Like for example, her best friend is happy she is finally talking to someone new (that being the moody music store worker) because she hasn’t seen her happy ever since her last relationship. MC gets a little distraught, and later on, the best friend tells the LI that she likes him and agrees to help him with something because she hasn’t seen MC happy since she left an abusive ex of hers.
LI and the reader would finally learn about this mysterious “he who shall not be named” guy in episode 4. Idk if that’s just too long to keep it a secret? :[
I understand that. Make sure that the character has some sort of personality that the readers can see through their dialogue and scenes. I don’t think having characters describe the MC is a good idea. There are better ways to present that information. Episode is a visual app, so show more; do not tell everything. Having the MC’s friend say “She’s a great person who is very caring” is sort of dull. Instead of that, you can have a scene showing that the MC is compassionate.
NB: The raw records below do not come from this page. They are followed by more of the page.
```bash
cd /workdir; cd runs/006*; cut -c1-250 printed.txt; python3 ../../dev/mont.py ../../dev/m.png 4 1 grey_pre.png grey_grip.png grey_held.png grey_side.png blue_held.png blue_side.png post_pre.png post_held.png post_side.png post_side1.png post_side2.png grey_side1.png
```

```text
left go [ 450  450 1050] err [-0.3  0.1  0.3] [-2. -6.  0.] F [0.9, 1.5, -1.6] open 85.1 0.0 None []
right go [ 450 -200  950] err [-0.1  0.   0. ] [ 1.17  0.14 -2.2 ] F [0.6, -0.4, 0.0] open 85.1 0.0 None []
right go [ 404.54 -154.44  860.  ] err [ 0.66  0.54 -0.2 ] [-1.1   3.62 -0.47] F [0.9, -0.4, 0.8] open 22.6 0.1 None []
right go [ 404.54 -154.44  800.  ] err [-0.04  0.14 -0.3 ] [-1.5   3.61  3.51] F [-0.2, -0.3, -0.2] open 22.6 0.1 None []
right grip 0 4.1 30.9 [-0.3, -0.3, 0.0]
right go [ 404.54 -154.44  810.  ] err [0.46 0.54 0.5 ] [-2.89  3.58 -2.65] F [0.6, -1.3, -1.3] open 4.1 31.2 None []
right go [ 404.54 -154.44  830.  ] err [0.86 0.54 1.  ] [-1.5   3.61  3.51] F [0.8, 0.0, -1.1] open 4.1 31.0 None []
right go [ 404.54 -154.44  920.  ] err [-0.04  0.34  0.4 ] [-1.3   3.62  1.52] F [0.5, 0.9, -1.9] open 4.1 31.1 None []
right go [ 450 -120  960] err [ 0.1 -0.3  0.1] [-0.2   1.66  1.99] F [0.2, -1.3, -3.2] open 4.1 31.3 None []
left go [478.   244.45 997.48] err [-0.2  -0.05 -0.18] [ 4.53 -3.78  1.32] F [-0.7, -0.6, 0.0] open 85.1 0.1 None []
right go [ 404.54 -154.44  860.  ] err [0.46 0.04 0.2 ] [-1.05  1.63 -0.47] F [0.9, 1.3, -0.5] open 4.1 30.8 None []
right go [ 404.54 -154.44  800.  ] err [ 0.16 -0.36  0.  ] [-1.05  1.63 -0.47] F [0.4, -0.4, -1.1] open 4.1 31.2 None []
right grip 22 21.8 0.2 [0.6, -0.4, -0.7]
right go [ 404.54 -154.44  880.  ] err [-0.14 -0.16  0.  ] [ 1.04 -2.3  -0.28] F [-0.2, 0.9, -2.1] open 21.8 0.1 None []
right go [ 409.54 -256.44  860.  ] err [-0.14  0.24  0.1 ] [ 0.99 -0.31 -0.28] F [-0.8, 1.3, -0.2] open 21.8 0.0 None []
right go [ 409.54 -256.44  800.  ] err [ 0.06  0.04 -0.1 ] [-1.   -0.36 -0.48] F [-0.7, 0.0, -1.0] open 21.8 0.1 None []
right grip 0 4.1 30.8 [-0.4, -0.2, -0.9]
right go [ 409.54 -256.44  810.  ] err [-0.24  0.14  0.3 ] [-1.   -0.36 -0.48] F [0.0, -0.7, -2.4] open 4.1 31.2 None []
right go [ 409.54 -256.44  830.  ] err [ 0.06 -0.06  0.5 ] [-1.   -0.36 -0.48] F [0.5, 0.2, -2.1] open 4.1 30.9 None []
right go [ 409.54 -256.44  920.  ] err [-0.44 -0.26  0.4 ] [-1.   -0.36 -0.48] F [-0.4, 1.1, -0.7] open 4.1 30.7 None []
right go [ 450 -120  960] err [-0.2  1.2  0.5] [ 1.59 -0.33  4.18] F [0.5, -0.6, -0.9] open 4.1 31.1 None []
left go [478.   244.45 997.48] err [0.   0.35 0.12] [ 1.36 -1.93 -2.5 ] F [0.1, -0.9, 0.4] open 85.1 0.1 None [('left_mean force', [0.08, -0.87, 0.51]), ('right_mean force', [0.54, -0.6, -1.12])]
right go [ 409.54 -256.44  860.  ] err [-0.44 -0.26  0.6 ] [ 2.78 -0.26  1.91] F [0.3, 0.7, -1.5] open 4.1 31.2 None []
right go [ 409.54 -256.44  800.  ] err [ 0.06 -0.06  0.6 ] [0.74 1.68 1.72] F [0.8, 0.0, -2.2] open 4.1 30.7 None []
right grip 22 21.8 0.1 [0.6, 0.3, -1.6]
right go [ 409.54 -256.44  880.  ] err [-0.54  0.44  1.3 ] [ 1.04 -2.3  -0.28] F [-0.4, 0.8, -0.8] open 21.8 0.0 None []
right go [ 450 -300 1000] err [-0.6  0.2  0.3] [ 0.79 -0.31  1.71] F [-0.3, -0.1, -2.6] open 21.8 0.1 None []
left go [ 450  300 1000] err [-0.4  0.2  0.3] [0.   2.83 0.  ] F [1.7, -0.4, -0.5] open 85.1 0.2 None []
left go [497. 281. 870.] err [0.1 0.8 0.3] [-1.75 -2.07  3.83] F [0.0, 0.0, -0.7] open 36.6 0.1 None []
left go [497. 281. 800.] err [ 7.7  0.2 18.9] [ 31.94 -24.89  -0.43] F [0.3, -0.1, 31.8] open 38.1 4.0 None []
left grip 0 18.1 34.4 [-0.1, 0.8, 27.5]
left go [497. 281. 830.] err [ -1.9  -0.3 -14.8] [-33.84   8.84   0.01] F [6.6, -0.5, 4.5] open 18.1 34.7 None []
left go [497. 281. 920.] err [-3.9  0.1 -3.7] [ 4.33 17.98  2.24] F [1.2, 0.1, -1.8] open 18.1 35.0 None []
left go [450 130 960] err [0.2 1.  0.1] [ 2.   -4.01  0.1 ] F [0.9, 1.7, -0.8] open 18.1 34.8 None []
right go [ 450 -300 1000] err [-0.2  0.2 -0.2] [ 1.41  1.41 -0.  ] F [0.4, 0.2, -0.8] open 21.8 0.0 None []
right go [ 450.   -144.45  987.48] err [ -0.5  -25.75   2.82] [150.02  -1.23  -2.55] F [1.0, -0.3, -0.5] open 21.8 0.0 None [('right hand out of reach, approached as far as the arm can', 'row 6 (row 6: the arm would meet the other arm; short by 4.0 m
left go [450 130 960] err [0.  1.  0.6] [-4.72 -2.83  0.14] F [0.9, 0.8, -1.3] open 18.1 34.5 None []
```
Characters need a lot of layers, just like onions like Shrek said. Make sure that most of their actions match their personality (unless something major happened, or they’re developing/changing). Make sure you know as much as you can about your character–everything from their favorite dessert to the person they admire the most to what kind of house they want to live in.
Good luck with your story! And congrats, too! Publishing your first story is always exciting.
Different stories attract different readers. At the end of the day, this is your story and you can take it in what ever direction you like. Realistically, not everyone might like it but there always will be people that it may appeal to. Personally I like the idea of slowly developing your character and getting thought about her for the people around her.
Personally, I don’t like stories that rush everything, and I actually prefer stories that have the MC grow and evolve throughout the story. The only thing I would suggest is that when you are developing her character, make her have flaws. I see so many stories with a “perfect” MC that has no depth and the personality of a doorknob. I would just try to be mindful and try to make her realistic so the readers feel a connection of some sort to the MC
Hope that helped!
also lmk when you publish since I would love to give it a read!
If you have lots of dialogue describing the character’s personality, change some of it into dialogue so most of her personality can be shown through her actions…just a thought. Because tbh if there’s a huge chunk of descriptions saying this person’s this, this one’s that, I’ll just skip it.
And some of them don’t like romance, let’s say–but it’s fine bcs everyone’s entitled to their own opinions. So don’t feel too worried.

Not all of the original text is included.